Ginsenosides retard atherogenesis via remodelling host–microbiome metabolic homeostasis

Abstract Background and Purpose Panax ginseng is widely applied in the adjuvant treatment of cardiometabolic diseases in clinical practice without clear mechanisms. This study aims to clearly define the efficacy and underlying mechanism of P. ginseng and its active components in protecting against atherosclerosis. Experimental Approach The anti‐atherogenic efficacy of total ginseng saponin extract (TGS) and its components was evaluated on Ldlr −/− mice. Gut microbial structure was analysed by 16S rRNA sequencing and PCR. Bile acid profiles were revealed using targeted metabolomics with LC–MS/MS analysis. The contribution of gut microbiota to atherosclerosis was assessed by co‐housing experiments. Key Results Ginsenoside Rb1, representing protopanaxadiol (PPD)‐type saponins, increased intestinal Lactobacillus abundance, resulting in enhanced bile salt hydrolase (BSH) activity to promote intestinal conjugated bile acid hydrolysis and excretion, followed by suppression of enterohepatic farnesoid X receptor (FXR)–fibroblast growth factor 15 (FGF15) signal, and thereby increased cholesterol 7α‐hydroxylase (CYP7A1) transcriptional expression and facilitated metabolic elimination of cholesterol.

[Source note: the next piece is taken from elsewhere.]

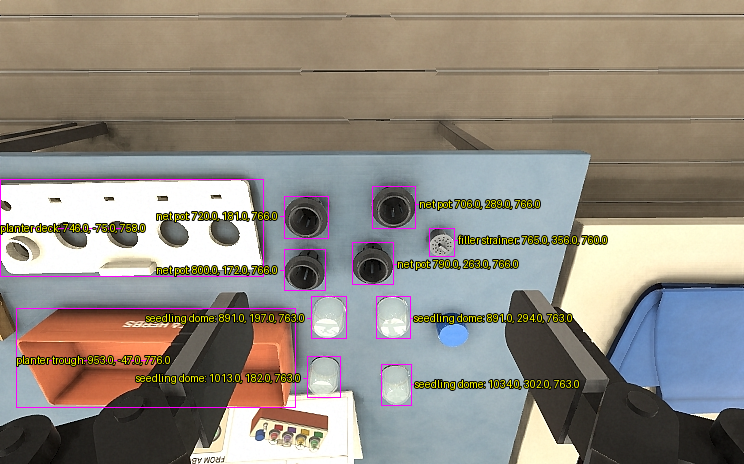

Synergistically, protopanaxatriol (PPT)‐type saponins, represented by ginsenoside Rg1, protected against atherogenesis‐triggered gut leak and metabolic endotoxaemia. Ginsenoside Rg1 directly induced mucin production to nutritionally maintain Akkermansia muciniphila , which reciprocally inhibited gut permeation. Rb1/Rg1 combination, rather than a single compound, can largely mimic the holistic efficacy of TGS in protecting Ldlr −/− mice from atherogenesis. Conclusion and Implications Our study provides strong evidence supporting TGS and ginsenoside Rb1/Rg1 combinations as effective therapies against atherogenesis, via targeting different signal nodes by different components and may provide some elucidation of the holistic mode of herbal medicines.